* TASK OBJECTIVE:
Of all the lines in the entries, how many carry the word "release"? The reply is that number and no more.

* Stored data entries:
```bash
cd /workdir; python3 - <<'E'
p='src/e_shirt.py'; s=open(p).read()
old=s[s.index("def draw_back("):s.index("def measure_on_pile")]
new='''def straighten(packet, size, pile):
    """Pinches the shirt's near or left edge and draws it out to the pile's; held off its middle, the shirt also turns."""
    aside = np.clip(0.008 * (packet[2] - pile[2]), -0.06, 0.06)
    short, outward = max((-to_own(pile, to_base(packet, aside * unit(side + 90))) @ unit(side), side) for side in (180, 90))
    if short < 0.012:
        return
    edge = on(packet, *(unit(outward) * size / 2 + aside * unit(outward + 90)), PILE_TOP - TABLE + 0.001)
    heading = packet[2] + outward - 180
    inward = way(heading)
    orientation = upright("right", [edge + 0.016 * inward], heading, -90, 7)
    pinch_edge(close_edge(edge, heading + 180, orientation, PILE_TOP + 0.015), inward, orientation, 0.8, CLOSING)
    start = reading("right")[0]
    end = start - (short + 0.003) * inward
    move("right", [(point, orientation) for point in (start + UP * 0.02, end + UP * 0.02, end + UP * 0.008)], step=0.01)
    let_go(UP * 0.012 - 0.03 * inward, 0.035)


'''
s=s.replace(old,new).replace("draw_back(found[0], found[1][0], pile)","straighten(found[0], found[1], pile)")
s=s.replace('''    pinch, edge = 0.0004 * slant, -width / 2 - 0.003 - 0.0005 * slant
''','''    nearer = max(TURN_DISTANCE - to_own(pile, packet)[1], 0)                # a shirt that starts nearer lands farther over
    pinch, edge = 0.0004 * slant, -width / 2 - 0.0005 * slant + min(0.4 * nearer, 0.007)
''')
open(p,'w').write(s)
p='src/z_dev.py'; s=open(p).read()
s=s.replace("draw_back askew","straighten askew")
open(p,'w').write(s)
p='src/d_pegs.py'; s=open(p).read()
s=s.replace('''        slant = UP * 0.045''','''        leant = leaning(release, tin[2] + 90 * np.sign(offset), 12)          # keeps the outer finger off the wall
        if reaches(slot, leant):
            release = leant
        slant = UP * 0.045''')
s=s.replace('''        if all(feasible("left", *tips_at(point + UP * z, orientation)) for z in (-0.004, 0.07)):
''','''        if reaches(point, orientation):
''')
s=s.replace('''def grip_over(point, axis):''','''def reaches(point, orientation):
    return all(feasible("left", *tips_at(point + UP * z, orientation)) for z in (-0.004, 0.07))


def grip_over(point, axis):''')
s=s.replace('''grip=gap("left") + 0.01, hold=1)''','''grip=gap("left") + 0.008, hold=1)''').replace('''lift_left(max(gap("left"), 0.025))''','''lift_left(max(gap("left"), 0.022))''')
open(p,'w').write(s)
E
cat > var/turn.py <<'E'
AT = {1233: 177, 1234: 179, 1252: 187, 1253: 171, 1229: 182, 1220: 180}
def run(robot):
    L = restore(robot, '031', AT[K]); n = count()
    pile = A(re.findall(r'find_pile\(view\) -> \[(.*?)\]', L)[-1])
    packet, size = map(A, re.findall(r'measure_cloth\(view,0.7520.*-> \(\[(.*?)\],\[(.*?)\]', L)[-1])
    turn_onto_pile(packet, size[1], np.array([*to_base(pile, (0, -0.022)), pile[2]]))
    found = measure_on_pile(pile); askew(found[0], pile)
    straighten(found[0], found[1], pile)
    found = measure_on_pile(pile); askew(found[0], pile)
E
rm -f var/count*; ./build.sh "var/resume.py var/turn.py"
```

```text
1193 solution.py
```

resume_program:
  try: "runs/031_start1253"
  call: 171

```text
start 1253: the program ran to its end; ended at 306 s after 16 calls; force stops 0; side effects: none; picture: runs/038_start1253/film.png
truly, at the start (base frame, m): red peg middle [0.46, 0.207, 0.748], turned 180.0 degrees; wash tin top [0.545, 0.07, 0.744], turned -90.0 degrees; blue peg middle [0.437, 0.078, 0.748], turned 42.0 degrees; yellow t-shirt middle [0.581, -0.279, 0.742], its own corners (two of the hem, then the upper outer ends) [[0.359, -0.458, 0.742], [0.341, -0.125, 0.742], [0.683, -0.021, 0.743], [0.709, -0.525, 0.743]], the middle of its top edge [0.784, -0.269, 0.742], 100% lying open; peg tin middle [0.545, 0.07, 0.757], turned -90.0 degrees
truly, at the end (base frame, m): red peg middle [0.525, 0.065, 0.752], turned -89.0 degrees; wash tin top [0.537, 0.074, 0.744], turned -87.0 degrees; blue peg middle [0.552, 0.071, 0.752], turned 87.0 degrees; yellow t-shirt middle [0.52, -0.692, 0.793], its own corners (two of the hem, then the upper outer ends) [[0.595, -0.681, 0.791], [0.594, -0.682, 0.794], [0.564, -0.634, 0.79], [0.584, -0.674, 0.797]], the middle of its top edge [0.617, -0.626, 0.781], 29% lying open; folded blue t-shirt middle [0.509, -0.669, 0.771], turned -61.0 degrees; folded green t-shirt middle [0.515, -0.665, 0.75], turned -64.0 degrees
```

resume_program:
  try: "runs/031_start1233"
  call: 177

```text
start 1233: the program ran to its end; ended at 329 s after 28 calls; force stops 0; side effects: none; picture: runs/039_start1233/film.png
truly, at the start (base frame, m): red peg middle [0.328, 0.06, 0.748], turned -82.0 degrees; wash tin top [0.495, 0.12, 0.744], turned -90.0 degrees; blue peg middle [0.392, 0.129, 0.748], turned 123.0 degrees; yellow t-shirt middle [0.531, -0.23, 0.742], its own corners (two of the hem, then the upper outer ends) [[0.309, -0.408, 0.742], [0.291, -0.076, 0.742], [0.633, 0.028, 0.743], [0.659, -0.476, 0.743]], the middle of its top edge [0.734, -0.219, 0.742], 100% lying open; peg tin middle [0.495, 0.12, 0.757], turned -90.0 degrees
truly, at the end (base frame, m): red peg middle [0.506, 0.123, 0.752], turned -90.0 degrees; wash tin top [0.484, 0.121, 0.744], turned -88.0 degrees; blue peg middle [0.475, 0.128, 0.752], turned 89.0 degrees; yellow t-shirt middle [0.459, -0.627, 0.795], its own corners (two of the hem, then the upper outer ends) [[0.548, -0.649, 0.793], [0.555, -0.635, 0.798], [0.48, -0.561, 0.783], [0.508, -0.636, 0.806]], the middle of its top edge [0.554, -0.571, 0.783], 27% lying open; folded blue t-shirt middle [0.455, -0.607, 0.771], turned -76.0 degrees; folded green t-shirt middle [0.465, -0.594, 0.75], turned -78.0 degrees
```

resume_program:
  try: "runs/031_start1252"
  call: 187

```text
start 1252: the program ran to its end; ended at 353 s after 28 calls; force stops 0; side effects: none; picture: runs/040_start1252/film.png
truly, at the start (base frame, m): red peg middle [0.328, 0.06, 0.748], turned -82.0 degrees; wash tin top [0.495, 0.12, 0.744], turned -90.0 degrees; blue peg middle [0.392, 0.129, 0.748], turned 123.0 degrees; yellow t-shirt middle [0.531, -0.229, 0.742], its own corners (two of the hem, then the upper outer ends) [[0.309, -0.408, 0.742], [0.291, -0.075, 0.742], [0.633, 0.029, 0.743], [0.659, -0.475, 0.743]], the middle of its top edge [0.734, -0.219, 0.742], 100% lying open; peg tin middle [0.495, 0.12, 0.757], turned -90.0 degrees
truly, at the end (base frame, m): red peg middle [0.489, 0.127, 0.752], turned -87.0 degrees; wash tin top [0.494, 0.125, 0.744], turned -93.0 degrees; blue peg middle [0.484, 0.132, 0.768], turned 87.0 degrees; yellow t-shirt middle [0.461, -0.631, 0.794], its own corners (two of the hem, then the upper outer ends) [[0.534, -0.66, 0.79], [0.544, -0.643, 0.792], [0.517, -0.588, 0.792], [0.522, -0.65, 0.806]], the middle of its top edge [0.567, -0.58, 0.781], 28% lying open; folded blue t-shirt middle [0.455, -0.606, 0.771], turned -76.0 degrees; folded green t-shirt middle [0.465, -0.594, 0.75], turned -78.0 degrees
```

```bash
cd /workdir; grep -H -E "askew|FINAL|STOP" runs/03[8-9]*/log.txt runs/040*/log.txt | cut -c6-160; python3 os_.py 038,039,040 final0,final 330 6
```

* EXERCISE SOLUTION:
2